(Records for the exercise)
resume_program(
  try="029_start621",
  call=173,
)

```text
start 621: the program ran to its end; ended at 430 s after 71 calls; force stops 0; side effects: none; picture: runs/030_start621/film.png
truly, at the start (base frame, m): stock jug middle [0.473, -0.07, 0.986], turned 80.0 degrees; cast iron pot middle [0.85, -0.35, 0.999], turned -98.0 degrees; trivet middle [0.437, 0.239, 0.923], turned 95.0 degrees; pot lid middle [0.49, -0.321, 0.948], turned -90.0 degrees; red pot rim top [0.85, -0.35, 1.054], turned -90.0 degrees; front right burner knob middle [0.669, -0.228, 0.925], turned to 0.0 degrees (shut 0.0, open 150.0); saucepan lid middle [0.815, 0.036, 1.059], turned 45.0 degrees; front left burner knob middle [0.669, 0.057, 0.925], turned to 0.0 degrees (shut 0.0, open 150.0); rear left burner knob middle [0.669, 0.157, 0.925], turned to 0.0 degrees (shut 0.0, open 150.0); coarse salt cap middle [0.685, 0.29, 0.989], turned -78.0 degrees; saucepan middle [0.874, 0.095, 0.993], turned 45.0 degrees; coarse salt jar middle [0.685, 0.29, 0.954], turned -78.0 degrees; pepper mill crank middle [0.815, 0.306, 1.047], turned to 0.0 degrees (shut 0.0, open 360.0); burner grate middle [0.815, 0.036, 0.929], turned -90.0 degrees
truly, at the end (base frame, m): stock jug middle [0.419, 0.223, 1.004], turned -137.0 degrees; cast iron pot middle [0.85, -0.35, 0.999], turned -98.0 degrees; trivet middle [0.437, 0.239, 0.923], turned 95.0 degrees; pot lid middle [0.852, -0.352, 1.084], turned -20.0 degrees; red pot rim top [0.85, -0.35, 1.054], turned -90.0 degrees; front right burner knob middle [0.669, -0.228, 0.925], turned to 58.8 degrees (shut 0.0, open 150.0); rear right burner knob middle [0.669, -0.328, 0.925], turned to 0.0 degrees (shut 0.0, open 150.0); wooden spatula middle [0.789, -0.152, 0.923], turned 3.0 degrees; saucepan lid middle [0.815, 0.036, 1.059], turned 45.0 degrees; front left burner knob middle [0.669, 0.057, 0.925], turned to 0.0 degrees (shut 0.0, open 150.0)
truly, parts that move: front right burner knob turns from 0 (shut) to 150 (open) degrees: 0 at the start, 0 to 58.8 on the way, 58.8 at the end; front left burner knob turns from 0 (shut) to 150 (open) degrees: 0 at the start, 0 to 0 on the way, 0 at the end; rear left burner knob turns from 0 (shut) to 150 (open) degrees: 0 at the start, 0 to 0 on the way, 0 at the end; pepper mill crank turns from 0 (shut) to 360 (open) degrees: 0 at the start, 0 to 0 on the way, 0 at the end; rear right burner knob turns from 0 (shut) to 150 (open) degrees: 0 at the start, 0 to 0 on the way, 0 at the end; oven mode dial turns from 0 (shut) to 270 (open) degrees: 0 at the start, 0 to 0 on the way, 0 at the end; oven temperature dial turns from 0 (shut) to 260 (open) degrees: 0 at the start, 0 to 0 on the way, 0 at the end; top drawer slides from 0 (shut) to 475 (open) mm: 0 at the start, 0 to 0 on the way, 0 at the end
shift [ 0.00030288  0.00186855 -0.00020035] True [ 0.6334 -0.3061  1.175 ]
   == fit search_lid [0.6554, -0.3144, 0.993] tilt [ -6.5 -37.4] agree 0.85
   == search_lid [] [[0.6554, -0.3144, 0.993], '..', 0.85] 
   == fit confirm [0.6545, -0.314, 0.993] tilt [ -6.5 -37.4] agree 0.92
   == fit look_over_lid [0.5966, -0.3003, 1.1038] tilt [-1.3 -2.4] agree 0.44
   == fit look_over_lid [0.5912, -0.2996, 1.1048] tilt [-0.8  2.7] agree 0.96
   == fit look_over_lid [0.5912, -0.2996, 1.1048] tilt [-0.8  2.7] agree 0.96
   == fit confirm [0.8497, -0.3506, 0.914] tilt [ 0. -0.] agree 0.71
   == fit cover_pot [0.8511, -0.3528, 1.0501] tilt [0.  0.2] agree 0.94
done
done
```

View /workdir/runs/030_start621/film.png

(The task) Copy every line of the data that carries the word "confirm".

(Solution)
   == fit confirm [0.6545, -0.314, 0.993] tilt [ -6.5 -37.4] agree 0.92
   == fit confirm [0.8497, -0.3506, 0.914] tilt [ 0. -0.] agree 0.71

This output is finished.